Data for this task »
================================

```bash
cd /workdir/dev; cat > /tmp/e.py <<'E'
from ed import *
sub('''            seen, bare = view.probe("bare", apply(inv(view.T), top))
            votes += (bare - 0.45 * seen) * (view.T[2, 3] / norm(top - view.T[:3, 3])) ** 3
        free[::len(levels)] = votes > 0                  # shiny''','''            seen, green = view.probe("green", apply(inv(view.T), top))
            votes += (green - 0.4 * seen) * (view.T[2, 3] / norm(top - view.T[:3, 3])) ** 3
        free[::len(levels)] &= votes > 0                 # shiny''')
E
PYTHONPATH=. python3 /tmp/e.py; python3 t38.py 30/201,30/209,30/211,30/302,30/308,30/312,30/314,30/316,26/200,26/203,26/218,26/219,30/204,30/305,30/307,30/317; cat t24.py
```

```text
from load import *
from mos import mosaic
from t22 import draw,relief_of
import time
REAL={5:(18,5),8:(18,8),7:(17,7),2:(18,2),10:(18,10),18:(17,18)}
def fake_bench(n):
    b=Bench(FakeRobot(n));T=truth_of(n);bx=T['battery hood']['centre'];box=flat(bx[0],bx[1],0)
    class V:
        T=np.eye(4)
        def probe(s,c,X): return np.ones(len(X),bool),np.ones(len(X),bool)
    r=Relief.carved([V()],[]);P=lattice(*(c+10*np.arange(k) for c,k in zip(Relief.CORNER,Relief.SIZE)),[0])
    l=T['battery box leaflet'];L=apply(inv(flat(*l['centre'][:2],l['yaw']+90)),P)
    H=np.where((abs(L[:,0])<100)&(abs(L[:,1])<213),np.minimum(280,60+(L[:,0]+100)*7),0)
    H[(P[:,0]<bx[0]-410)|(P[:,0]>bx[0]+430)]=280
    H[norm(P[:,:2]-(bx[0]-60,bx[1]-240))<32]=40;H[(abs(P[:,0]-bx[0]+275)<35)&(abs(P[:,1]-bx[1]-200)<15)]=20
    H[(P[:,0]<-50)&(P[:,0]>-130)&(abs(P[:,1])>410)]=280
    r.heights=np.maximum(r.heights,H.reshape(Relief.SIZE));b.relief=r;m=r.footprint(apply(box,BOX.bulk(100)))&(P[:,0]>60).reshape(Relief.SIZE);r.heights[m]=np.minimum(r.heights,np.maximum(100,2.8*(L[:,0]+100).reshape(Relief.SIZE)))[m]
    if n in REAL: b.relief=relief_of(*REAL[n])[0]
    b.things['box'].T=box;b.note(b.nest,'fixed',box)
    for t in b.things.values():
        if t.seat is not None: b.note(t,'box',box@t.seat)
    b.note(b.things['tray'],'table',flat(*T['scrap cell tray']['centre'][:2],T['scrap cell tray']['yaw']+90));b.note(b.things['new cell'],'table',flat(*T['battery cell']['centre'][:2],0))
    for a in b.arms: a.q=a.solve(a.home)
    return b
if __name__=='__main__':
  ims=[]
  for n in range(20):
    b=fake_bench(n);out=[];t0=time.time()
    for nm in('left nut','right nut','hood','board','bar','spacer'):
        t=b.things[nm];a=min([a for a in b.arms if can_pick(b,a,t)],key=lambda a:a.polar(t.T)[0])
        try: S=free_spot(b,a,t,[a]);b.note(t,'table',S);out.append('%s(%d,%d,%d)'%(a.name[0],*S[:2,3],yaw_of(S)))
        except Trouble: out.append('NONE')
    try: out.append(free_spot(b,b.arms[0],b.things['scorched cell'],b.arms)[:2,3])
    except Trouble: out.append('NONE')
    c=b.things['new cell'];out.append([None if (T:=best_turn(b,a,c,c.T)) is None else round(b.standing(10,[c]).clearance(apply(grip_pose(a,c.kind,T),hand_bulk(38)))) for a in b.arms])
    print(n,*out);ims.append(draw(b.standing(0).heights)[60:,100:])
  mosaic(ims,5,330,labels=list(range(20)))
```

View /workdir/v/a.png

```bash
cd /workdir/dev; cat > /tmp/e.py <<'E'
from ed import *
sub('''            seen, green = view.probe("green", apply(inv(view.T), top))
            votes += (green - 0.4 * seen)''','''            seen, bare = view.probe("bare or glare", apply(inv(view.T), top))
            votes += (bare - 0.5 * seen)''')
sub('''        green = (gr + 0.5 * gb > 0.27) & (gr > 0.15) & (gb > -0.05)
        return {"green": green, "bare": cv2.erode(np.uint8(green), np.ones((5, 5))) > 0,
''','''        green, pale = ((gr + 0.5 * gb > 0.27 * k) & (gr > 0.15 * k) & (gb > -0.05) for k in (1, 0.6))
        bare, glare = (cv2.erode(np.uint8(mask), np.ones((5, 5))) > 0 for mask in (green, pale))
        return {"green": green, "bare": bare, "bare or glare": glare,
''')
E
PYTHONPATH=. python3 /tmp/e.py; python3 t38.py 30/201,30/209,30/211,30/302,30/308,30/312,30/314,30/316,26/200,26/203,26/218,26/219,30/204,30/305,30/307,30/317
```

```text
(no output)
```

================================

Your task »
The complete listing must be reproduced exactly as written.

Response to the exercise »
```bash
cd /workdir/dev; cat > /tmp/e.py <<'E'
from ed import *
sub('''            seen, bare = view.probe("bare", apply(inv(view.T), top))
            votes += (bare - 0.45 * seen) * (view.T[2, 3] / norm(top - view.T[:3, 3])) ** 3
        free[::len(levels)] = votes > 0                  # shiny''','''            seen, green = view.probe("green", apply(inv(view.T), top))
            votes += (green - 0.4 * seen) * (view.T[2, 3] / norm(top - view.T[:3, 3])) ** 3
        free[::len(levels)] &= votes > 0                 # shiny''')
E
PYTHONPATH=. python3 /tmp/e.py; python3 t38.py 30/201,30/209,30/211,30/302,30/308,30/312,30/314,30/316,26/200,26/203,26/218,26/219,30/204,30/305,30/307,30/317; cat t24.py
```

```text
from load import *
from mos import mosaic
from t22 import draw,relief_of
import time
REAL={5:(18,5),8:(18,8),7:(17,7),2:(18,2),10:(18,10),18:(17,18)}
def fake_bench(n):
    b=Bench(FakeRobot(n));T=truth_of(n);bx=T['battery hood']['centre'];box=flat(bx[0],bx[1],0)
    class V:
        T=np.eye(4)
        def probe(s,c,X): return np.ones(len(X),bool),np.ones(len(X),bool)
    r=Relief.carved([V()],[]);P=lattice(*(c+10*np.arange(k) for c,k in zip(Relief.CORNER,Relief.SIZE)),[0])
    l=T['battery box leaflet'];L=apply(inv(flat(*l['centre'][:2],l['yaw']+90)),P)
    H=np.where((abs(L[:,0])<100)&(abs(L[:,1])<213),np.minimum(280,60+(L[:,0]+100)*7),0)
    H[(P[:,0]<bx[0]-410)|(P[:,0]>bx[0]+430)]=280
    H[norm(P[:,:2]-(bx[0]-60,bx[1]-240))<32]=40;H[(abs(P[:,0]-bx[0]+275)<35)&(abs(P[:,1]-bx[1]-200)<15)]=20
    H[(P[:,0]<-50)&(P[:,0]>-130)&(abs(P[:,1])>410)]=280
    r.heights=np.maximum(r.heights,H.reshape(Relief.SIZE));b.relief=r;m=r.footprint(apply(box,BOX.bulk(100)))&(P[:,0]>60).reshape(Relief.SIZE);r.heights[m]=np.minimum(r.heights,np.maximum(100,2.8*(L[:,0]+100).reshape(Relief.SIZE)))[m]
    if n in REAL: b.relief=relief_of(*REAL[n])[0]
    b.things['box'].T=box;b.note(b.nest,'fixed',box)
    for t in b.things.values():
        if t.seat is not None: b.note(t,'box',box@t.seat)
    b.note(b.things['tray'],'table',flat(*T['scrap cell tray']['centre'][:2],T['scrap cell tray']['yaw']+90));b.note(b.things['new cell'],'table',flat(*T['battery cell']['centre'][:2],0))
    for a in b.arms: a.q=a.solve(a.home)
    return b
if __name__=='__main__':
  ims=[]
  for n in range(20):
    b=fake_bench(n);out=[];t0=time.time()
    for nm in('left nut','right nut','hood','board','bar','spacer'):
        t=b.things[nm];a=min([a for a in b.arms if can_pick(b,a,t)],key=lambda a:a.polar(t.T)[0])
        try: S=free_spot(b,a,t,[a]);b.note(t,'table',S);out.append('%s(%d,%d,%d)'%(a.name[0],*S[:2,3],yaw_of(S)))
        except Trouble: out.append('NONE')
    try: out.append(free_spot(b,b.arms[0],b.things['scorched cell'],b.arms)[:2,3])
    except Trouble: out.append('NONE')
    c=b.things['new cell'];out.append([None if (T:=best_turn(b,a,c,c.T)) is None else round(b.standing(10,[c]).clearance(apply(grip_pose(a,c.kind,T),hand_bulk(38)))) for a in b.arms])
    print(n,*out);ims.append(draw(b.standing(0).heights)[60:,100:])
  mosaic(ims,5,330,labels=list(range(20)))
```

View /workdir/v/a.png

```bash
cd /workdir/dev; cat > /tmp/e.py <<'E'
from ed import *
sub('''            seen, green = view.probe("green", apply(inv(view.T), top))
            votes += (green - 0.4 * seen)''','''            seen, bare = view.probe("bare or glare", apply(inv(view.T), top))
            votes += (bare - 0.5 * seen)''')
sub('''        green = (gr + 0.5 * gb > 0.27) & (gr > 0.15) & (gb > -0.05)
        return {"green": green, "bare": cv2.erode(np.uint8(green), np.ones((5, 5))) > 0,
''','''        green, pale = ((gr + 0.5 * gb > 0.27 * k) & (gr > 0.15 * k) & (gb > -0.05) for k in (1, 0.6))
        bare, glare = (cv2.erode(np.uint8(mask), np.ones((5, 5))) > 0 for mask in (green, pale))
        return {"green": green, "bare": bare, "bare or glare": glare,
''')
E
PYTHONPATH=. python3 /tmp/e.py; python3 t38.py 30/201,30/209,30/211,30/302,30/308,30/312,30/314,30/316,26/200,26/203,26/218,26/219,30/204,30/305,30/307,30/317
```

```text
(no output)
```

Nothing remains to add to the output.